New Continental belt, new Continental (Litens) tensioner went in. The job was much more challenging because of watching YT videos ahead that all showed doing the work from the bottom side, I tried that and my hands are too big to fit around the tensioner for bolt removal, so instead I removed the coolant overflow and did the balance of the work from the top of engine. I really wished I had this epiphany sooner! the work was much easier and my hands didn't get slaughtered. Glad this car will never need another belt in the time I likely own it. There, I said it.
 
2010 Tundra: was pulling right during braking. After a brief test drive with minimal braking, left front rotor was ~150F while right front was ~210F. Right front was also noticeably more difficult to rotate by hand.

No play in TREs, wheel bearing or ball joints, so I called it as sticky caliper.

Replaced RF caliper and hose. New pads from Import Direct (O'Reilly) and had both rotors turned.

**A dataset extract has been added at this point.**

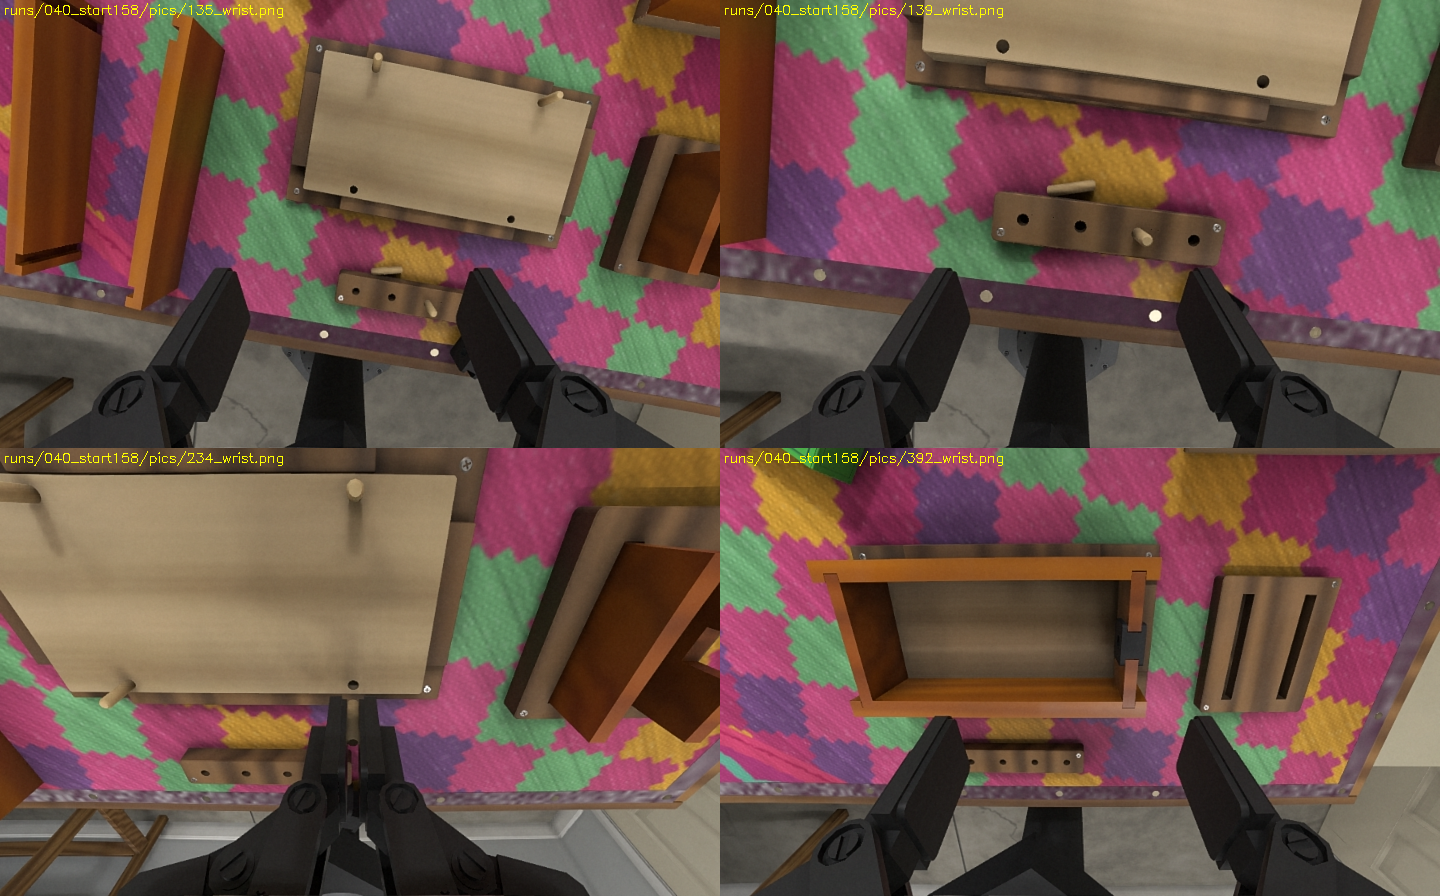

Disabled seat belt chime per owner request. I'm ridding the world of Toyota seat belt chimes one vehicle at a time! It's important work :)
 
Over the last few weeks:
Got the second lift installed in the shop.
2006 GMC Sierra got a full tune up, water pump, thermostat, heater and radiator hoses, new coolant and a vacuum extractor transmission fluid change. Oil change.
2010 Silverado got a junkyard 4L60 with new seals, filter, torque converter drain and fill, and a color matched junkyard passenger door
My 2004 F150 is getting a heater core replacement, I'm driving the 11 Silverado while it's apart.
 
This month's auction winnings, 2x Centec wheeled battery chargers, a Strongbox that is basically half the size of a dumpster. It needs a few welding repairs which i'll have a good time with. It has several abrasive cut off wheels inside. A 6 foot 3 point tractor blade, some metal stands, a heavy duty flat dolly, and a barely used Pacific Hydrostar gas trash pump (vintage harbor freight)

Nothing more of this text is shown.